Comme tant d’insurgés non-blancs, non-hommes, non-officiels, elle s’évanouit dans les interstices de l’archive coloniale, là où les corps deviennent absents, les voix inaudibles. Sa disparition est à la fois physique et symbolique : elle signe la volonté d’effacer la part féminine et métisse de la subversion.
Dans les décennies qui suivent, la révolte de Fédon est qualifiée de “traîtrise”, reléguée au rang de soulèvement criminel. Les manuels scolaires coloniaux la passent sous silence ou la caricaturent. Les noms des meneurs, quand ils survivent, sont désincarnés. Celui de Marie Rose Cavelan, quant à lui, est tout simplement effacé. Trop complexe. Trop embarrassant.
Même dans les récits postcoloniaux, elle reste marginale. L’historiographie antillaise, longtemps centrée sur les grandes figures masculines et héroïsées de la résistance (Louverture, Dessalines, Delgrès), met du temps à redécouvrir des profils comme le sien : ambigus, stratégiques, indociles aux catégories simples.

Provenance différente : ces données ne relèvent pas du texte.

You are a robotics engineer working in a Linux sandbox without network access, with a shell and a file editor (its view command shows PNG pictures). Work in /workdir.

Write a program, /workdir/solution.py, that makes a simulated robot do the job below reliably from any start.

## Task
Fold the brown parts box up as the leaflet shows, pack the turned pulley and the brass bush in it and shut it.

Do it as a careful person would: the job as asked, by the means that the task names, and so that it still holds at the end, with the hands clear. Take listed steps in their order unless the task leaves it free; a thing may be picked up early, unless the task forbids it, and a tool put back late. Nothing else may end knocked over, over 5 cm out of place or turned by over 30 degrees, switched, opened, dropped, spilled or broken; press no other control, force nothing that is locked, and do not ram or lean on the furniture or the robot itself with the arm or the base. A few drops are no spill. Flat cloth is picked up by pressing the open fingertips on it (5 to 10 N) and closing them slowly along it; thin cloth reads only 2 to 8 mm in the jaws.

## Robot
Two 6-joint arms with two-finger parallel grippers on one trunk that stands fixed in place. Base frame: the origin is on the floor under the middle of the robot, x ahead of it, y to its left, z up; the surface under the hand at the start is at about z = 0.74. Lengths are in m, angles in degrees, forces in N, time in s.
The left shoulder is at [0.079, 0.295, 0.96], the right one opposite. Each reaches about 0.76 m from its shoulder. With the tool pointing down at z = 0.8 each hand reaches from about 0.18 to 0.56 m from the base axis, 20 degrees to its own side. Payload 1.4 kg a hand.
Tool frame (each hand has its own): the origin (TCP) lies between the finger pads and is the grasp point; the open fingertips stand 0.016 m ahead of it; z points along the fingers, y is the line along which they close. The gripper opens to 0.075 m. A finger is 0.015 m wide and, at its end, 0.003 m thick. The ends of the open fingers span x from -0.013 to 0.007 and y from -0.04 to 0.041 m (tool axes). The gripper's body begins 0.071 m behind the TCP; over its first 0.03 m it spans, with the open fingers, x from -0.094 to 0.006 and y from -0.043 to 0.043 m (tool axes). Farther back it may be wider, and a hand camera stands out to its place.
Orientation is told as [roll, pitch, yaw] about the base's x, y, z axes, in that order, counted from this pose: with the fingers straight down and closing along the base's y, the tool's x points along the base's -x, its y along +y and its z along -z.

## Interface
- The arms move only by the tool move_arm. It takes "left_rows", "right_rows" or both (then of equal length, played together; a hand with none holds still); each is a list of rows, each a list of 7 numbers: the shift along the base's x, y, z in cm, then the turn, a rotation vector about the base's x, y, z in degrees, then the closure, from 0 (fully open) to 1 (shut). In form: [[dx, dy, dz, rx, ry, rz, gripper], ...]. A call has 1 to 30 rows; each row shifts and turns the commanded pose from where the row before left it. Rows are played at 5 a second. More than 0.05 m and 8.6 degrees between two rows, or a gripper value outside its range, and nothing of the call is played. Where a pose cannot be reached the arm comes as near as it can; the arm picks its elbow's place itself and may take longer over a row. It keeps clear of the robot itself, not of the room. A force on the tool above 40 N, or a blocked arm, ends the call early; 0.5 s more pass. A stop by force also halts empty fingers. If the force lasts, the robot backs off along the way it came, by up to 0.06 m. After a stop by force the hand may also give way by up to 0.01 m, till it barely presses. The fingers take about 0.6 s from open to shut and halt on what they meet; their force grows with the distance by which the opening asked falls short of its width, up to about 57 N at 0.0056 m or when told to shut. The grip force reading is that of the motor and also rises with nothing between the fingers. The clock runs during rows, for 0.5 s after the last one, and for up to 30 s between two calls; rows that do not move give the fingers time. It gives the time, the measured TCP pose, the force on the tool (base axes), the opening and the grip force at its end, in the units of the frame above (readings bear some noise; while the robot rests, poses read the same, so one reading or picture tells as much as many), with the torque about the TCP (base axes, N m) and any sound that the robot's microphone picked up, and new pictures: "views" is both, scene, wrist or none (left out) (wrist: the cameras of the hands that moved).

Ce n’est que récemment, grâce au travail d’historiens comme Kit Candlin, Curtis Jacobs, ou Cassandra Pybus, que son nom refait surface. Non pas comme une héroïne lisse, mais comme une femme réelle, insaisissable, symbole d’un possible inabouti. À travers ces efforts de réhabilitation, c’est une autre lecture du passé caribéen qui s’esquisse : celle où la révolution ne s’écrit plus seulement en noir et blanc, mais dans toutes les nuances du marron.
Une femme, une révolte, une complexité
Marie Rose Cavelan n’entre dans aucun moule héroïque confortable. Elle ne brandit pas l’étendard de la justice universelle, elle ne mène pas les foules à la liberté dans un éclair de pureté morale. Ce qu’elle fait est bien plus dérangeant : elle agit au sein même d’un système qu’elle finit par défier. Planteuse, stratège, propriétaire d’esclaves, affranchisseuse, conspiratrice et combattante, elle incarne la tension permanente entre domination et insoumission.
Son parcours n’a rien d’un récit linéaire ; c’est une suite de virages, de choix tactiques, de prises de risques dans un monde colonial où chaque position est à la fois privilège et menace. Marie Rose Cavelan ne fut ni sainte, ni traîtresse : elle fut politique, au sens le plus brut du terme.
C’est pour cela que son nom mérite d’être prononcé aux côtés de ceux de Toussaint Louverture, Sanité Bélair ou Solitude. Non parce qu’elle incarne un idéal figé, mais parce que son existence même nous force à repenser les catégories de race, de genre, de pouvoir et de révolte dans les mondes caribéens.
Dans un empire où les mémoires sont hiérarchisées comme les peaux, lui rendre sa place, c’est ouvrir une brèche dans le récit dominant. C’est reconnaître que, parfois, les grandes ruptures naissent dans les marges, portées par des femmes armées de silence et de feu.
Notes et références
- Candlin, Kit. The Last Caribbean Frontier, 1795–1815. Palgrave Macmillan, 2012.
- Pybus, Cassandra. Epic Journeys of Freedom: Runaway Slaves of the American Revolution and Their Global Quest for Liberty. Beacon Press, 2006.
- Jacobs, Curtis. “The Fédon Rebellion,” Grenada National Archives Journal, vol. 6, 2005.
- Higman, B.W. Slave Populations of the British Caribbean, 1807–1834. University of the West Indies Press, 1995.
- Gaspar, David Barry & Geggus, David Patrick. A Turbulent Time: The French Revolution and the Greater Caribbean. Indiana University Press, 1997.